To create the living memory of this oneness, Christ practised the very human act of hospitality. Let us break bread together, he invited. Let us share the cup of wine together, he said. A simple meal in many ways, and yet in the context of the great events of his life, death and resurrection, has become the pivot to Christ’s call on our lives. Because sharing the bread and wine has to be always with the living, resurrected Christ and is always therefore an act of love. We claim God’s love as we claim Christ’s presence, and in our claiming, God claims our response as acts of love also.

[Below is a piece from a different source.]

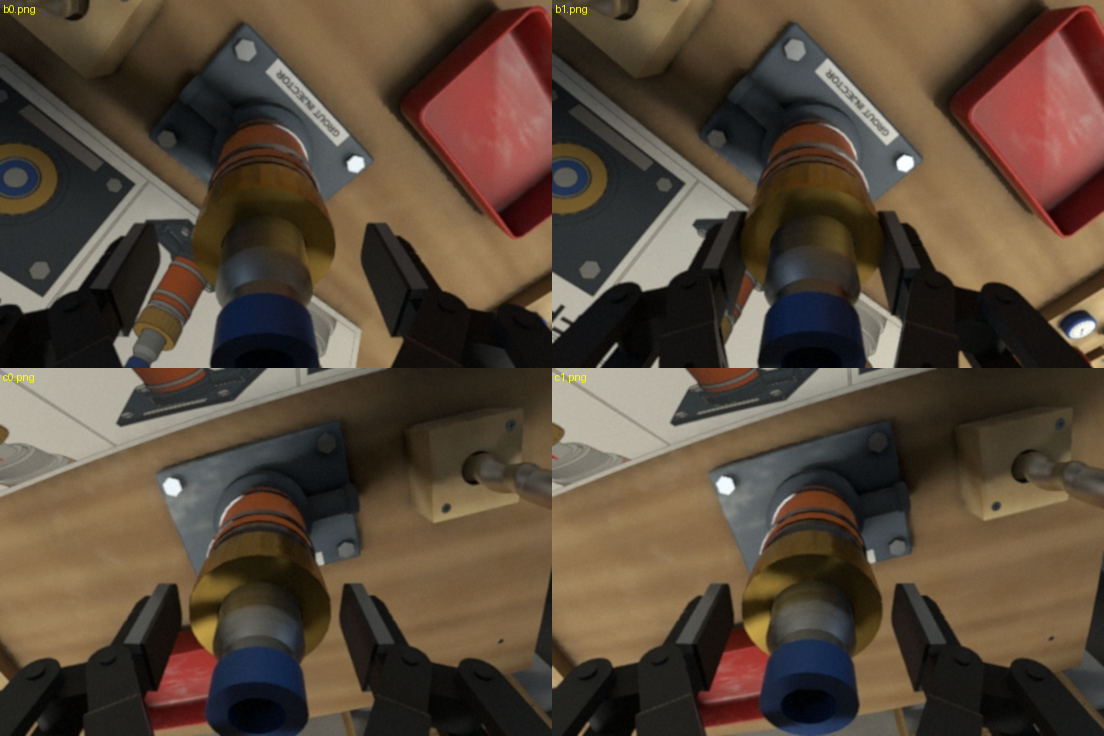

The action of faith in sharing the sacrament, the bread and wine, is that we believe and know with God that all shall be well. And all manner of things shall be well. This is the partnership God calls each of us, and the church, the people, as a whole, into. We are continuing God’s covenant with creation through a meal; how very human, how very divine.
And how overwhelming. That we are indeed the Body of Christ in the world, and that God needs us be in that partnership for the kingdom to come.
My friends, there is nothing underwhelming about this night at all. We are celebrating a part of God’s story in the “best practice” way we know how to celebrate. We are gathering around God’s holy table, as the Body of Christ, and we are partaking in the ultimate act of love of all time and history. We are part of the most overwhelming action of creation; sharing God’s love together, to take God’s love into the world.
We join with the Church of God in celebration this night; Kay Goldsworthy’s words last week when I spoke to her shared a sense of the goodness of God. We and all of creation are part of a great story, a good story. Let us share that goodness of God together, and carry that goodness into God’s world. Amen.